We spent the next few minutes relating what we had seen. I told what I saw and even mentioned Daniel’s appearance on the other side. “He looked older and he said it wasn’t heaven. It didn’t look at all like the heaven I saw in the House.”
“I doubt it was heaven,” the professor said.
“Oh, don’t start, Professor,” Brenda said. “We all know you don’t believe in anything but your gigantic intellect.”
That seemed to wound him. He looked more vulnerable than usual. “Let me explain. We think Daniel sees angelic beings. Now it appears that Tank does, too. According to Tank, one admitted to being Daniel’s friend. And, of course, I had an encounter with something at the House. Maybe it was illusionary, I don’t know. Anyway, I don’t think Littlefoot is an angel. Not in the sense that we use the term today. Technically, the word angel means messenger, so anyone carrying a message is an angel. In that way, Littlefoot is an angel, but not an angelic being. Am I making sense?”
“I’m with you, Professor,” I said. “For a change.”
“This is hard to explain in a few words.” The professor inhaled as if he hadn’t taken a breath for an hour or so. “The world of science has turned things upside down of late. Quantum theory describes quantum entanglement, indicating that things in the subatomic world are somehow connected, at least in certain conditions. That deals with the very small things. On the cosmic level, many physicists believe that we live in a multiverse instead of a universe.”
“Meaning what?” Uncle Bart asked.
“The idea is that all we see is our universe, but ours is just one of many others. They’re similar but not identical to ours, and a new one is created each time we make a decision. And with so many decisions being made, these other universes can vary wildly. I know, I know. It’s difficult to fathom, but there are many excellent scientists who have hung their hats on the idea.

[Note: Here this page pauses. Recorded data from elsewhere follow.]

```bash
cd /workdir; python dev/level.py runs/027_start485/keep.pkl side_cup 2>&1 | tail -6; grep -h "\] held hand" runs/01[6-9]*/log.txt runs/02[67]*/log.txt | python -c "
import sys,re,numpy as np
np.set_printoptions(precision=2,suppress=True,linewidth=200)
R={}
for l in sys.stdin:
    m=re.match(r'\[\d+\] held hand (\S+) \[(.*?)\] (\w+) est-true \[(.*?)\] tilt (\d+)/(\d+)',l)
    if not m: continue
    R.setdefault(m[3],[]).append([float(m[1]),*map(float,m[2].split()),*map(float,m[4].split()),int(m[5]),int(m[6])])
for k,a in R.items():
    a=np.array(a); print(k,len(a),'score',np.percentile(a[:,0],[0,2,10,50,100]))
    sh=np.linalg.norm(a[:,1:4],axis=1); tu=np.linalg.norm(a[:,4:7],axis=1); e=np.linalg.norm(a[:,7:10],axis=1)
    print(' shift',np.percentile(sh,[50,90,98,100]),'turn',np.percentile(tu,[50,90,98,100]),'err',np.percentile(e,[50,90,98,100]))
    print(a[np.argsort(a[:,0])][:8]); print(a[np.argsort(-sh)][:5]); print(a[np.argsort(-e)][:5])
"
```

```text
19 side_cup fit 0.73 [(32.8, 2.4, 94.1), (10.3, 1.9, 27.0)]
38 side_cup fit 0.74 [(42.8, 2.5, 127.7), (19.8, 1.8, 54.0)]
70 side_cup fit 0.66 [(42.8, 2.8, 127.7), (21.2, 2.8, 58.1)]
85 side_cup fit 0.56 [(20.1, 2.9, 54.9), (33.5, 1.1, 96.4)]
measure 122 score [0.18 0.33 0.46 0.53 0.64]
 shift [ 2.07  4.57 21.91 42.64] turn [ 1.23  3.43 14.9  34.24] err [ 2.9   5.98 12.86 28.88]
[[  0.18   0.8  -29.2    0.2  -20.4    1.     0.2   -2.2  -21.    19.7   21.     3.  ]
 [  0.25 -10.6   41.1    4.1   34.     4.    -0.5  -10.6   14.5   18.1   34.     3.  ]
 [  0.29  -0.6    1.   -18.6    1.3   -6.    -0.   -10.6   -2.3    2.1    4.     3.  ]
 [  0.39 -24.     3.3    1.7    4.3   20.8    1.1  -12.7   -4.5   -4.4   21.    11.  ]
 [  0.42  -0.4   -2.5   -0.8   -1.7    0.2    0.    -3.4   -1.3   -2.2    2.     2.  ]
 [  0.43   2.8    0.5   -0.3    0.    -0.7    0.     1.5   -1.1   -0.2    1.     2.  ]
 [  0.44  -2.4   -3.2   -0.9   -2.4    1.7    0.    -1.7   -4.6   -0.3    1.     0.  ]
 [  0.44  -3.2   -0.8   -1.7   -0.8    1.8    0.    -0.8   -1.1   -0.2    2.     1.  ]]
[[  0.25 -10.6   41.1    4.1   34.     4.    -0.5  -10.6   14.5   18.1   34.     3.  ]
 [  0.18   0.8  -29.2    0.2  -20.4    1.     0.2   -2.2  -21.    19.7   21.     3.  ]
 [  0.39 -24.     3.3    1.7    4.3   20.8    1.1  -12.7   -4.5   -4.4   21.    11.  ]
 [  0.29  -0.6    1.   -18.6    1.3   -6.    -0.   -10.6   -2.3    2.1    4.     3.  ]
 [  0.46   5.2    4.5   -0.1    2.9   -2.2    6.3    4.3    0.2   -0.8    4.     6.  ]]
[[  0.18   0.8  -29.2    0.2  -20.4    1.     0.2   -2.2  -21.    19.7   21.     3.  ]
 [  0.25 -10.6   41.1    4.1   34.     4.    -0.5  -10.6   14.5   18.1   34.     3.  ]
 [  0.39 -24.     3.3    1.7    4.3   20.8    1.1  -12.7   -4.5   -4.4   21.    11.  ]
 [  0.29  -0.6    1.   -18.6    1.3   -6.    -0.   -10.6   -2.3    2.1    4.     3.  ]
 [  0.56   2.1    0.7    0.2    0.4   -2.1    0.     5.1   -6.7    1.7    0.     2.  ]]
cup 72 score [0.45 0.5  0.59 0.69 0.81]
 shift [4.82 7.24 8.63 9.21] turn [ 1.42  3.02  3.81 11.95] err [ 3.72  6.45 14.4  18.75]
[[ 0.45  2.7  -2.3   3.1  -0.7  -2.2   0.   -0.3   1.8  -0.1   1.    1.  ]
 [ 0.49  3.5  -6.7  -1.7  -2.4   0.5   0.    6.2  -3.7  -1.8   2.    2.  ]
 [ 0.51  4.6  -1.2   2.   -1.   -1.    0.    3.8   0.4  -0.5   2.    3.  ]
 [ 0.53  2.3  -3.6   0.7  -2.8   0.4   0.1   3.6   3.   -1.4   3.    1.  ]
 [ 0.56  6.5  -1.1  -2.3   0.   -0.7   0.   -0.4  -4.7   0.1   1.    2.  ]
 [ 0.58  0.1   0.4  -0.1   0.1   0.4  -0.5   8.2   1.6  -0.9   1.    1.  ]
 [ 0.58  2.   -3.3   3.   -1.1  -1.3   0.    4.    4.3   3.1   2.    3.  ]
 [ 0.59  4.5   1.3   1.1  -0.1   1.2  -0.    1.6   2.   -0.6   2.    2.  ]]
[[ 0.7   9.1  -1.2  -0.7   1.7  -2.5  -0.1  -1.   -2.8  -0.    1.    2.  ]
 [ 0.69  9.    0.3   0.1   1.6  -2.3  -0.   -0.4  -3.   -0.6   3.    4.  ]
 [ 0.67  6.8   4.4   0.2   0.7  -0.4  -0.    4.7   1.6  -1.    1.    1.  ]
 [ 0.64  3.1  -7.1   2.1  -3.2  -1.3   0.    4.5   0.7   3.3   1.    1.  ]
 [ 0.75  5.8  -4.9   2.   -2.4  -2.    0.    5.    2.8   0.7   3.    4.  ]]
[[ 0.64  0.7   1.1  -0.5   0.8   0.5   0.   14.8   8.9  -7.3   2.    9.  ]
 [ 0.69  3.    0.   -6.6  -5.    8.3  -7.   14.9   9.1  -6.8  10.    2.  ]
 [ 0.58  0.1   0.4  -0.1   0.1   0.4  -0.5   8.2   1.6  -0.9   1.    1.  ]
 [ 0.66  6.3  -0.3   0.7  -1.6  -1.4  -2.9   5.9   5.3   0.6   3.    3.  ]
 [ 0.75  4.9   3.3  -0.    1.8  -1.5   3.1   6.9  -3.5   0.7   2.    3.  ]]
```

“Each universe is independent of the others, but there might be ways to cross over. Then there’s the whole multidimensional thing that is totally different. Lots of folks believe there are eleven or twelve dimensions. But that’s different because dimension deals mostly with spatial things. Most Christian thinkers, especially among conservative Protestants, believe that angels are beings from another dimension and can move between dimensions as is shown in the Bible. The truth is, there’s a lot we don’t know.”
I looked at him. “My head is beginning to hurt.”
He moved closer to the bed. “Don’t worry, Tank. I don’t expect you to understand. My guess, and that’s all it is at this point, is that Littlefoot is from another universe close to ours and somehow related to it. Time flows differently for her. That’s why she grows younger when she comes to us and why Daniel appeared older wherever you were. I assume you were in Littlefoot’s land.”
“You’re breaking my brain,” Brenda said.
I expected a cutting reply, but the professor let it pass. “I want to show you something.” He extracted his smartphone and took a photo of me, then showed me the picture. I saw a few bruises, but the most shocking thing was the hair on my face. I rubbed my chin with my good hand.
“How long does it take for your beard to grow that long?” The professor kept his eyes on me as I handed his phone back.
“A week and a half, maybe.”
“I missed the action, but they tell me the fight only lasted a few seconds.”
“It felt a lot longer than that.”
“When Littlefoot is here, she grows younger. When you were there, you grew older.”
“How can that be?” Uncle Bart wasn’t used to hearing such things.
“I don’t know, Sheriff. No one does. We are experiencing things that no one else has, and we don’t have enough information yet to give solid answers. Yet.”
“Yet?” Brenda lowered her head. “You sayin’ there will be more of this?” She added a term I’m uncomfortable repeating.
“Yes. Maybe the weirder stuff is yet to come.”
Andi touched my hand. Just a finger or two. “You should tell them the rest,” she said to the professor.
“It’s about the scroll.”
“You figured it out?” I hoped so. I don’t like puzzles.
“Not completely. It might be impossible to understand fully, especially if it’s a language from Littlefoot’s universe. However, I think Brenda was right when she began to wonder if the message that was handed to her at Andi’s was related. Some smart thinking there.”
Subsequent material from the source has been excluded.